I'm sure that, across the aisle here, they really know in their hearts of hearts that to give corporates, multinationals and big business a $65 billion tax cut with a default position to increase the tax for hardworking Australian families is not the right thing to do. But they are wedded to this notion of trickle-down economics. I suppose that, to some extent, we will wait for election day to work out what the Australian people think about trickle-down economics. It is not that I want to wish those on the other side well, but for the benefit of hardworking Australians and all those that actually need assistance, including low-income workers, I think they should revise their view of trickle-down economics and probably have a look at what Pope Francis had to say about that. He arrived at the conclusion that it has never been proven.
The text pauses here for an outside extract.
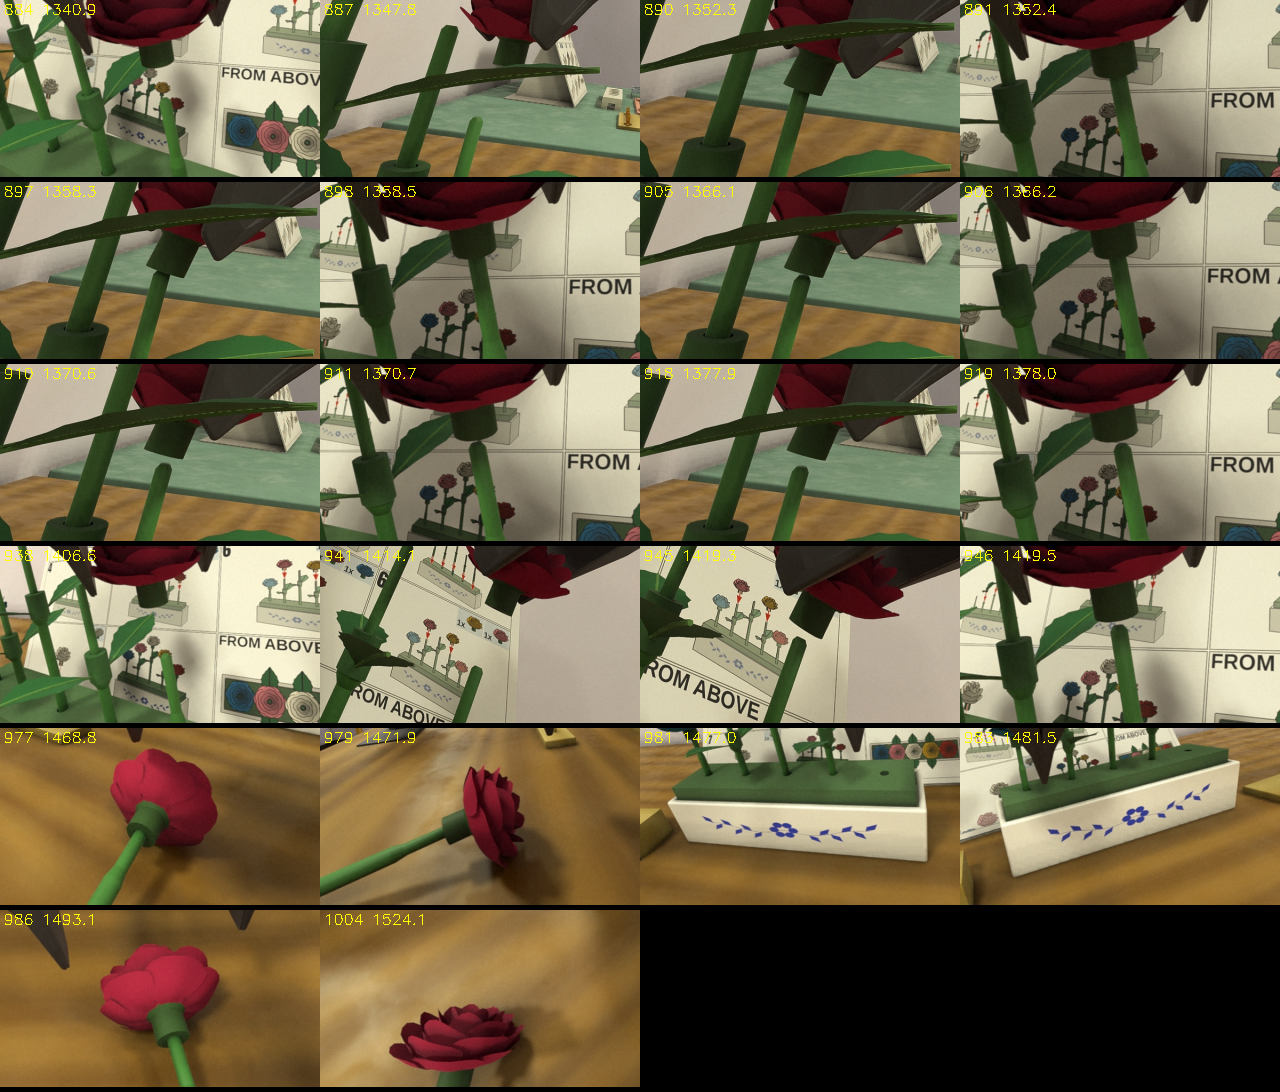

Labor have always taken an approach to fully fund the NDIS. We have a plan that will do that and continue to do that. Under Labor's plan, we will raise $4 billion more than the government proposed tax rise over the next 10 years by increasing the Medicare levy for those earning over $87,000 and by reinstating the deficit levy on those earning more than $180,000. I find it odd that the Prime Minister, when he wants to comment about the deficit levy, calls it a tax on success. I'm not sure what he means for those seven million Australians who would be affected by this bill who earn under $87,000. Does he refer to them just not being successful? Or, going back to a slightly earlier time, are they 'leaners', as Joe Hockey used to refer to them? I remind the government that Labor does not define Australian success by the size of your pay packet or what's in your wallet. A childcare worker, police officers—whom I had the honour of representing—or nurses might not earn $180,000, but they're still pretty successful in my book.

Recent research by the ANU shows that twice as many households will be worse off under the coalition's plan with respect to NDIS funding as under Labor's plan. Labor created the NDIS, and Labor is committed to fully funding the NDIS and supporting families and people with disability. I go back to the position of my grandson Nathaniel. As I said, I want the best outcomes possible for him. I want him to be able to reach his potential, which may be different from other people's views. We owe it to those that live with disabilities to give all the support possible.